I still have 3-4 commercial spaces for rent. But now cash is tight so I working on getting them rented to artists or tradesmen as a workshop.

I also have the bad Building to deal with. When I first saw the place I underestimated how bad it was. I’ve dealt with things like this before so I thought I could see how to fix it. It’s a drug den. 2-3 tenants are long term drug dealers. They sell heroin and cocaine Day and night. I put cameras in the hallways and they screw around with the cameras. I started to evict the tenants. I would move someone out and find a tenant that looked ok on paper. A few days later they would be all cracked out. I’m still not sure if this was because the dealers told them to apply or they just moved in and discovered they had a drug problem.

So now I’m evicting more people. The dealers got busted in a drug raid. Tanks, helicopters, swat team. The came in with combat gear and swept the place clean. That night after the cops left neighborhood folks busted my front door broke in to the dealers apt and stole all his stuff and trashed the place. Next day I found two people barricaded in a junk filled room with a refrigerator wedged up against the door.

I’ve had many many calls to the cops and they come out and arrest trespassers but they just keep on coming. Hard to get good people in bc the building has a reputation. The cops say it’s the worst building in the city. I knew that going in tho. I had months of 50% or less occupancy. Right now I’m at 90% but it took a lot of time and I had to offer specials.

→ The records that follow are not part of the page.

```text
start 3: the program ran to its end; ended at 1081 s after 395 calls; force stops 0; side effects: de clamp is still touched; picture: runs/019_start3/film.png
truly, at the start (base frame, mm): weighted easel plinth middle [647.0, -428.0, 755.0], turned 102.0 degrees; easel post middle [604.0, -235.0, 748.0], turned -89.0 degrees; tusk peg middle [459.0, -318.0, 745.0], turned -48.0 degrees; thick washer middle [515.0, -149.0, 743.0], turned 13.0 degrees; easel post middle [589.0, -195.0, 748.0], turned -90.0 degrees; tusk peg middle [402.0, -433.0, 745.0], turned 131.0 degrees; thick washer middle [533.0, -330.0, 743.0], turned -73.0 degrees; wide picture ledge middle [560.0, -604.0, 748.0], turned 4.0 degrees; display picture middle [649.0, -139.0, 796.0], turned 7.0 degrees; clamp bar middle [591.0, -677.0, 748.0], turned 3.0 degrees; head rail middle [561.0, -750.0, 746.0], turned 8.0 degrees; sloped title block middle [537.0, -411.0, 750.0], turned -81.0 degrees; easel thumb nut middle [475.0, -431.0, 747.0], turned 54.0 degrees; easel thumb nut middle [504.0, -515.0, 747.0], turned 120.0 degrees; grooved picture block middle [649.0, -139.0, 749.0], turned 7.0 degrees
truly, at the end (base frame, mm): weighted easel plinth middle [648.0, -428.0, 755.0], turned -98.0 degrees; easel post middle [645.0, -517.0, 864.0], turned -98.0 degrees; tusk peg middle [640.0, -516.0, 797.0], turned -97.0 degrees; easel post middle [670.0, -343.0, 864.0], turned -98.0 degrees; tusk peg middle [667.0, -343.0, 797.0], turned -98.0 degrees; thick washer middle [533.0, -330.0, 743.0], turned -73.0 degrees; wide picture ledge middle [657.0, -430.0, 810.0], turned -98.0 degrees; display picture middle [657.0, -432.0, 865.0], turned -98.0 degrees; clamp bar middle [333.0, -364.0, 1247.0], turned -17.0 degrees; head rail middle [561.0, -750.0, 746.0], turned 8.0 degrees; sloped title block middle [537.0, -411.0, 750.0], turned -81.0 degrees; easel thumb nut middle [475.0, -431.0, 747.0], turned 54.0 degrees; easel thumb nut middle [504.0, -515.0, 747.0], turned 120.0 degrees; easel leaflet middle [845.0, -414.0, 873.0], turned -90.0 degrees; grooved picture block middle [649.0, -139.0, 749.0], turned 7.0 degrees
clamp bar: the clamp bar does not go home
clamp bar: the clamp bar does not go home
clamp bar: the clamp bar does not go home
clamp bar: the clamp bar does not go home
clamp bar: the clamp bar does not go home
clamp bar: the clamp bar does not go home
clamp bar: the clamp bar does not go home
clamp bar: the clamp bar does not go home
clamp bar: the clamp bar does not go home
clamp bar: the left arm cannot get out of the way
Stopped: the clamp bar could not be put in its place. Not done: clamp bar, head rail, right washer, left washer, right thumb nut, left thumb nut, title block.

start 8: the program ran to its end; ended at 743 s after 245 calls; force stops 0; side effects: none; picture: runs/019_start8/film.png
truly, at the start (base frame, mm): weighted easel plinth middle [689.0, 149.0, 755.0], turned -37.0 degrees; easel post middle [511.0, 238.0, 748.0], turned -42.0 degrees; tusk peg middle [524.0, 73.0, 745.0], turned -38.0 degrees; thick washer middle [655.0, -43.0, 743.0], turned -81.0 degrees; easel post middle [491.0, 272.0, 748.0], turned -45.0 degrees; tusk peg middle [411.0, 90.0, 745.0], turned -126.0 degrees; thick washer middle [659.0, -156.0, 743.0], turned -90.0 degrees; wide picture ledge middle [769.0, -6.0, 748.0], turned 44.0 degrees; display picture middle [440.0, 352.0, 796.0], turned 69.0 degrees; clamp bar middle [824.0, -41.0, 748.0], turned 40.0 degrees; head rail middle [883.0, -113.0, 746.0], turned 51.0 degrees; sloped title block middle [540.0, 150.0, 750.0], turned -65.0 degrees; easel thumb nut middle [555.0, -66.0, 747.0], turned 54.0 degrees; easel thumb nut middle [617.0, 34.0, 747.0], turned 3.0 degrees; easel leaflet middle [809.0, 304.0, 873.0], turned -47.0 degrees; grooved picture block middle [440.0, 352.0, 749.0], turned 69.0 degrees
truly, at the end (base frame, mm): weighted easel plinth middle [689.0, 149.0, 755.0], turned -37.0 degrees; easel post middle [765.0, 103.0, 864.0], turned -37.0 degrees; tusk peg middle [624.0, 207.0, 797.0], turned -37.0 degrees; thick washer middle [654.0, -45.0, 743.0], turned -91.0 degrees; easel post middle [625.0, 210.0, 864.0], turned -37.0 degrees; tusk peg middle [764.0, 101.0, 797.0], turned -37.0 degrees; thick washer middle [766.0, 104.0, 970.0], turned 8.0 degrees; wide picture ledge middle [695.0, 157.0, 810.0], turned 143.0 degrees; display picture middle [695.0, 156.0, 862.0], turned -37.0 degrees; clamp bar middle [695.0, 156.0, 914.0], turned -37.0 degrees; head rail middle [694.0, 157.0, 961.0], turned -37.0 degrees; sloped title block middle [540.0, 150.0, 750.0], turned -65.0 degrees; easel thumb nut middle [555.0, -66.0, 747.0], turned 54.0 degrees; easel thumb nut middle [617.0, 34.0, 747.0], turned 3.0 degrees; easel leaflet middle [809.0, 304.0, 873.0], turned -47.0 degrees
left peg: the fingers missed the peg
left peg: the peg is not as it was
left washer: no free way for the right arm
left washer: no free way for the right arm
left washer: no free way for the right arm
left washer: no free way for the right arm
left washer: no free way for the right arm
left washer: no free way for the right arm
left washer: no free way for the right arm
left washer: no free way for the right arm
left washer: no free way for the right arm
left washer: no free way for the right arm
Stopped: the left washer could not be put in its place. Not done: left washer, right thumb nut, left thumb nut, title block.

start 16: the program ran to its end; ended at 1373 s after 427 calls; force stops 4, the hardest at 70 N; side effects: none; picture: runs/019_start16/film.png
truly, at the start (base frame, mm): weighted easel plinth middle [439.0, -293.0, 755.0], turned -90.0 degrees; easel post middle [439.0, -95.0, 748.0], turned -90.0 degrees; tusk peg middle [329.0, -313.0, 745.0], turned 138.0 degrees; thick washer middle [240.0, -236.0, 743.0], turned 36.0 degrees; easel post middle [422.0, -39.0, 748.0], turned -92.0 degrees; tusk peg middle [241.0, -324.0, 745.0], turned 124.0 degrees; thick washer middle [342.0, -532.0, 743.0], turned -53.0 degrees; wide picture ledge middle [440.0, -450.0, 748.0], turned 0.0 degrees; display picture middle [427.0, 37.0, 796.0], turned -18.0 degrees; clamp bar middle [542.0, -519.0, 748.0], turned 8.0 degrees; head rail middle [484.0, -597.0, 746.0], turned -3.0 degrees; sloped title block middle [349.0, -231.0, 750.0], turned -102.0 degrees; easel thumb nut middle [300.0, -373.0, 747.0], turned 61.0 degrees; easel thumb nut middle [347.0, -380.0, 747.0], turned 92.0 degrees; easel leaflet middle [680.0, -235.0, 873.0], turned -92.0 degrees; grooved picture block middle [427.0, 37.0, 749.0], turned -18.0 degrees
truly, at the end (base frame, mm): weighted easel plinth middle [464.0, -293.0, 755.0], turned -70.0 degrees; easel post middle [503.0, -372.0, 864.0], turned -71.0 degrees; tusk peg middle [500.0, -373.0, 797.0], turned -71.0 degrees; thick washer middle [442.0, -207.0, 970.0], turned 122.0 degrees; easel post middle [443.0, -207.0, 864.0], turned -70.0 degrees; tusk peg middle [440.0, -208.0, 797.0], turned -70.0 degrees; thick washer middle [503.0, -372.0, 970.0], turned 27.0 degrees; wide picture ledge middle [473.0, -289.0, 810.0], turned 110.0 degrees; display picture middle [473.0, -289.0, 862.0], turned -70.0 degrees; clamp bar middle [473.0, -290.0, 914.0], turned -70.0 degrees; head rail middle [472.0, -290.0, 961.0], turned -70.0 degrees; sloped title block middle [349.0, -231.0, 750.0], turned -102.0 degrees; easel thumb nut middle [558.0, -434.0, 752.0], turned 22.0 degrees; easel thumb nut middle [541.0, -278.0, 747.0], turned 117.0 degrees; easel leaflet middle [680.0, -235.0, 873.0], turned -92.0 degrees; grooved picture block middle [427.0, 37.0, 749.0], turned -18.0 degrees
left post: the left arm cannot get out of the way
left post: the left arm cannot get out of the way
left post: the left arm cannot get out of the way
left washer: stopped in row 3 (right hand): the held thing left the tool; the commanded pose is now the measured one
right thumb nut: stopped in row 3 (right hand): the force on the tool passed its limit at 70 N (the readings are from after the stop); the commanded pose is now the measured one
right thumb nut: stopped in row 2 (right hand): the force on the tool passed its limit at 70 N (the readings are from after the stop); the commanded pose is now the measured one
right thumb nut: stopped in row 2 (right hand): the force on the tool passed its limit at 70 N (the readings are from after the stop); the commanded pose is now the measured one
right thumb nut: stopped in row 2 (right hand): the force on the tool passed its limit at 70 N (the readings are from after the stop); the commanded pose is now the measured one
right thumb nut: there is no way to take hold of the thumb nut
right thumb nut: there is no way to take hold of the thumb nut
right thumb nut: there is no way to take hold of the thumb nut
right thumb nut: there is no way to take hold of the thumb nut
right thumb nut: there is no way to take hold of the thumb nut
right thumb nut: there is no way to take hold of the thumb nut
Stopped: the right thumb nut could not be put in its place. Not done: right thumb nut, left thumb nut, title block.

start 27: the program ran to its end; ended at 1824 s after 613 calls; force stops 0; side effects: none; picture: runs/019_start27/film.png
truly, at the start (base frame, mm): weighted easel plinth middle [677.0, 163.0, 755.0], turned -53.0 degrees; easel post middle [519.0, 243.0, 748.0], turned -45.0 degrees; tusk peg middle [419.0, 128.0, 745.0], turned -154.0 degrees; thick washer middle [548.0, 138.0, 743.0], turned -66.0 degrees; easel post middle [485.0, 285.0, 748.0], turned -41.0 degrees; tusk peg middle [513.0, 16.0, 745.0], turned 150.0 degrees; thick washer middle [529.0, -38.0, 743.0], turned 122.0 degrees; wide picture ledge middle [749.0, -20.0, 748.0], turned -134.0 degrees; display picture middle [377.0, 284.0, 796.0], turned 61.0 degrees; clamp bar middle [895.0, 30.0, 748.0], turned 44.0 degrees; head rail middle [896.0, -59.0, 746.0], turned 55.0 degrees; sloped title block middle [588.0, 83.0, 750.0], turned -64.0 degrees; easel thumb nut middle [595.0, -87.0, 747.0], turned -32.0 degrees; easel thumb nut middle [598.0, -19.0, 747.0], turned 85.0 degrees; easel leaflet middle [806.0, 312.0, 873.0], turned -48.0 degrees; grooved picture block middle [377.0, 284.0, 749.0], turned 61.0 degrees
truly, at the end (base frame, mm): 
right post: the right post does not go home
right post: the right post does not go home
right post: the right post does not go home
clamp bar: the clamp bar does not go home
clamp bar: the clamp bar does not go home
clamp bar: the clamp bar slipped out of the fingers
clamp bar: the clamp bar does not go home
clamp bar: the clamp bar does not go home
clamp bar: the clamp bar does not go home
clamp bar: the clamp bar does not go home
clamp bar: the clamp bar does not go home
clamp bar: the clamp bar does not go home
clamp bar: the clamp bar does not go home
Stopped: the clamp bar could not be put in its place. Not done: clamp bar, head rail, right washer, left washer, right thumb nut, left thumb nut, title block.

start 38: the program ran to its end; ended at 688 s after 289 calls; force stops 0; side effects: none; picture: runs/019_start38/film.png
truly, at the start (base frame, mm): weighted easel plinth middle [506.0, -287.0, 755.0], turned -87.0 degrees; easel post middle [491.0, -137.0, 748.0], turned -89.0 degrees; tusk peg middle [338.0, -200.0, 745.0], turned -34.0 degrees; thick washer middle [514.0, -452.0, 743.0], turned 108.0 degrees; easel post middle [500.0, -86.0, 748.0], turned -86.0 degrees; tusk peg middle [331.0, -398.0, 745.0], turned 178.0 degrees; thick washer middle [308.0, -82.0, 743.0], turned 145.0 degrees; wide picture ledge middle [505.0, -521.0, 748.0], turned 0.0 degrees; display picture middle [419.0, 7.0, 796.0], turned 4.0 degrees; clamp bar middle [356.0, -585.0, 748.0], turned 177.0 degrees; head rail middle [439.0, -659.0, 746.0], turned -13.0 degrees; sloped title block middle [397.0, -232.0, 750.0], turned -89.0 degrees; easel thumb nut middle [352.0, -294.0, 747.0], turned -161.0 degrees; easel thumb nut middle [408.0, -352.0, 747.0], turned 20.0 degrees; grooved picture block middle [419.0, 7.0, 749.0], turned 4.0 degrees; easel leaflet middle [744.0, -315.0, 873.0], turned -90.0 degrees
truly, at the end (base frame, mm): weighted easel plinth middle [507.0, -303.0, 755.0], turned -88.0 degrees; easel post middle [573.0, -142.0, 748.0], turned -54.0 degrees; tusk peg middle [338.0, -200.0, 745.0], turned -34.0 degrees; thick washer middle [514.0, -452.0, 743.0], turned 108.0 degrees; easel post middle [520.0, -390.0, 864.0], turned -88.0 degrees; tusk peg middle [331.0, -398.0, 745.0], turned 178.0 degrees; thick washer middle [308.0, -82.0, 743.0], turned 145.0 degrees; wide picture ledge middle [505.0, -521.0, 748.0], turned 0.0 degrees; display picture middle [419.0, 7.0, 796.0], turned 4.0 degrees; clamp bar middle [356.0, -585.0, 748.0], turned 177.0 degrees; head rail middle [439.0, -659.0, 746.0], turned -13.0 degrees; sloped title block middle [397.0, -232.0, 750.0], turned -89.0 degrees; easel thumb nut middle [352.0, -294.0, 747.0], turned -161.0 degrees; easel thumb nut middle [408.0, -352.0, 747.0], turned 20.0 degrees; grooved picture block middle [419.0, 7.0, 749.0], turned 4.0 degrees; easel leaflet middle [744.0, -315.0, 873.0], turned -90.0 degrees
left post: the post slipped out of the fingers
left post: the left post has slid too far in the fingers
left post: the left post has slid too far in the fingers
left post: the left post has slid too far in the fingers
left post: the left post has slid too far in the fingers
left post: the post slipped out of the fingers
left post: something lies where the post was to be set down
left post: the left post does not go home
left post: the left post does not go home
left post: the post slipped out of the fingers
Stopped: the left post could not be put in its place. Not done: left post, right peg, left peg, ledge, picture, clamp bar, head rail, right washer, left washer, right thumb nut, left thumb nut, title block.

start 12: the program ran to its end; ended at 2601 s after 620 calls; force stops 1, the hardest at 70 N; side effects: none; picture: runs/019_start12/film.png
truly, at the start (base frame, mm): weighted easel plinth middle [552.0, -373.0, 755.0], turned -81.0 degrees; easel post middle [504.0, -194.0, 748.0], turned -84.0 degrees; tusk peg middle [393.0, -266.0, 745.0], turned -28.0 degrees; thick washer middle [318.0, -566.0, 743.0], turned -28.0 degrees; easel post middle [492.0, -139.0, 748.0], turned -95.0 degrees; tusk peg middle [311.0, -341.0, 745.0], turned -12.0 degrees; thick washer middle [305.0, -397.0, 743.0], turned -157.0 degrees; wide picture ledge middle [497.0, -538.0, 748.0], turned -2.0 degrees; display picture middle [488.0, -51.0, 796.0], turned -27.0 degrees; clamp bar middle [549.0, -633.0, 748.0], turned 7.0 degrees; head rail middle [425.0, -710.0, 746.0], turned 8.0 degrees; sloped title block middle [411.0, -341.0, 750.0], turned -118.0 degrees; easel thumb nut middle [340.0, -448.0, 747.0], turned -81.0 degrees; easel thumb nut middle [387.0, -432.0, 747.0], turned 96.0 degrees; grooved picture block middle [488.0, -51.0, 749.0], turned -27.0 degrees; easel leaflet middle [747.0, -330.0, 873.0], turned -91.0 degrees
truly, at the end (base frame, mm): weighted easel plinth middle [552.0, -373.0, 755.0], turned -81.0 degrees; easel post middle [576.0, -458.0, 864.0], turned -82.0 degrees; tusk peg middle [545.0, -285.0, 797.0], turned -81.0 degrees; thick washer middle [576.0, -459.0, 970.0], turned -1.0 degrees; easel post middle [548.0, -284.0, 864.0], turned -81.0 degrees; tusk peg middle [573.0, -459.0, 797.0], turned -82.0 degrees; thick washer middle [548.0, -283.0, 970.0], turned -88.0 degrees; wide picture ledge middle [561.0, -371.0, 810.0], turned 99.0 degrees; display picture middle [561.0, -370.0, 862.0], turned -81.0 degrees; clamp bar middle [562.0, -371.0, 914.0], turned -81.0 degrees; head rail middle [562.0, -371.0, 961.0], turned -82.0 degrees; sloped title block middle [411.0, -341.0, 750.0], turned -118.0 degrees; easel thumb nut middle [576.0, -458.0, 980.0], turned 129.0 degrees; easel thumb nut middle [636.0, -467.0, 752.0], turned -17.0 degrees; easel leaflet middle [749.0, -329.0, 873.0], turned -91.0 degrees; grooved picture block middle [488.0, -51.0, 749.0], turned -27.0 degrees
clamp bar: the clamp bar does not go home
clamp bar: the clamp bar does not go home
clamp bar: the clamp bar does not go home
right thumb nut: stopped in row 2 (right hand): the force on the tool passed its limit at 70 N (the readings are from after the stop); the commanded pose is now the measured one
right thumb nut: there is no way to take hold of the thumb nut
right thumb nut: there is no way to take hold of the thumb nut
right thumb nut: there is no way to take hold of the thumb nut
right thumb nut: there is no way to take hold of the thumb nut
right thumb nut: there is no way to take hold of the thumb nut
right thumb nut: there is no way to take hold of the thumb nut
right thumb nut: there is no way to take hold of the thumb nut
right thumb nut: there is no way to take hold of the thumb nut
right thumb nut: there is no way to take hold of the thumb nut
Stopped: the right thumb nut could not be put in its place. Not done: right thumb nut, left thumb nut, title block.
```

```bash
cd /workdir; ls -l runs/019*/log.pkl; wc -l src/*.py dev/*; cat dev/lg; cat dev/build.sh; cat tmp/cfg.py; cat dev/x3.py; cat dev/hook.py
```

I need to work harder, that’s my solution. Between my work schedule and my family it’s hard to squeeze in 2 days a week. I used to get up at 4 or 5 and do work. But lately I just sit in bed and my brain is like a washing machine filled with what-ifs. What if the dealers come to my house. Maintenance stuff things I forgot to do. Etc.
Wow! Like I said, been there, done that... I did it in the ghetto in Los Angeles for years -- but my biggest challenge was right here in Alaska -- the mobile home park that I'm still operating. Only it was $250K that I breezed through in 6 months... I had every bad guy in the area right here. I owned the "ghetto" in this small community. My mother, my partner, was addled and dying. She was bringing in MORE bad guys as fast as I could get rid of them. My parents had sold the property in their divorce and Dad demanded the face amount of his half of the note, which equaled the total market value of the trashed property -- or he's was going to plant himself in the middle of the whole mess. I was totally financially supporting my mother, and she cried the whole time. I had a high powered RE career in LA and I lived 5,000 miles away. And my financial world was crashing...

I survived. So will you.

First of all -- take a day off and enjoy your family. You've lost your perspective. Tell you wife that you love her. Take her out to dinner. That's your real base.

Second, if you have to sell something to make this all work, you need to take a hard look at your situation. Yes, you need a way out of your hell. BUT, you need to ask what is the best thing to do here -- not the cheapest or fastest. Take a step back and crunch the numbers again. Then sleep on it before you do anything.

Third, take a deep breath. You're doing all the right stuff. You don't need to work harder -- just smarter...

Let me know what you decide to do. Wishing you a good night's sleep.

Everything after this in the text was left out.